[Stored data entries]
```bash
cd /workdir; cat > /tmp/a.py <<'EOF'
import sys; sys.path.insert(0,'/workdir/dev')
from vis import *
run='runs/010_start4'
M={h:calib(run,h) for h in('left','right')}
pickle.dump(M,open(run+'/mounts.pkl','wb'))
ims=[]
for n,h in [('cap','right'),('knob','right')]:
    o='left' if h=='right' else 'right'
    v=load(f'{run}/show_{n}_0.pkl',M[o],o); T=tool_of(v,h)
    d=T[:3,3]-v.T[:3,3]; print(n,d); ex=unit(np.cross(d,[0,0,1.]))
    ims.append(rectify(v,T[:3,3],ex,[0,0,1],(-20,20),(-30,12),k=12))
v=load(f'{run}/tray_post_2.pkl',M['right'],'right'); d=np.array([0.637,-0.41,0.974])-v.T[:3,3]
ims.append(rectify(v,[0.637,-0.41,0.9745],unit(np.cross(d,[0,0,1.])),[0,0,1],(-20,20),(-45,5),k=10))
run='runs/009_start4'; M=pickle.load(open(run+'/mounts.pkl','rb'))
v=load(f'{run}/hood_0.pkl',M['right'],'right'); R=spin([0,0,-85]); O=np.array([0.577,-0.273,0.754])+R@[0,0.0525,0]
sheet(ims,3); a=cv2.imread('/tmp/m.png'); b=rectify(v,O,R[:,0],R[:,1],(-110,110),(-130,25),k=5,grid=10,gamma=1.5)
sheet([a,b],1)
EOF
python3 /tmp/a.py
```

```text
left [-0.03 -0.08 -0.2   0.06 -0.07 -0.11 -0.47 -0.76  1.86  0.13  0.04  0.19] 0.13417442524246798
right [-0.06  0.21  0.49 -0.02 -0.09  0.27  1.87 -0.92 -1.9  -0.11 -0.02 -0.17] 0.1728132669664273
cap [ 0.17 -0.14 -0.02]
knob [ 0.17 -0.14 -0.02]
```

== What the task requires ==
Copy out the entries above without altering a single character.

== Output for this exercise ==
```bash
cd /workdir; cat > /tmp/a.py <<'EOF'
import sys; sys.path.insert(0,'/workdir/dev')
from vis import *
run='runs/010_start4'
M={h:calib(run,h) for h in('left','right')}
pickle.dump(M,open(run+'/mounts.pkl','wb'))
ims=[]
for n,h in [('cap','right'),('knob','right')]:
    o='left' if h=='right' else 'right'
    v=load(f'{run}/show_{n}_0.pkl',M[o],o); T=tool_of(v,h)
    d=T[:3,3]-v.T[:3,3]; print(n,d); ex=unit(np.cross(d,[0,0,1.]))
    ims.append(rectify(v,T[:3,3],ex,[0,0,1],(-20,20),(-30,12),k=12))
v=load(f'{run}/tray_post_2.pkl',M['right'],'right'); d=np.array([0.637,-0.41,0.974])-v.T[:3,3]
ims.append(rectify(v,[0.637,-0.41,0.9745],unit(np.cross(d,[0,0,1.])),[0,0,1],(-20,20),(-45,5),k=10))
run='runs/009_start4'; M=pickle.load(open(run+'/mounts.pkl','rb'))
v=load(f'{run}/hood_0.pkl',M['right'],'right'); R=spin([0,0,-85]); O=np.array([0.577,-0.273,0.754])+R@[0,0.0525,0]
sheet(ims,3); a=cv2.imread('/tmp/m.png'); b=rectify(v,O,R[:,0],R[:,1],(-110,110),(-130,25),k=5,grid=10,gamma=1.5)
sheet([a,b],1)
EOF
python3 /tmp/a.py
```

```text
left [-0.03 -0.08 -0.2   0.06 -0.07 -0.11 -0.47 -0.76  1.86  0.13  0.04  0.19] 0.13417442524246798
right [-0.06  0.21  0.49 -0.02 -0.09  0.27  1.87 -0.92 -1.9  -0.11 -0.02 -0.17] 0.1728132669664273
cap [ 0.17 -0.14 -0.02]
knob [ 0.17 -0.14 -0.02]
```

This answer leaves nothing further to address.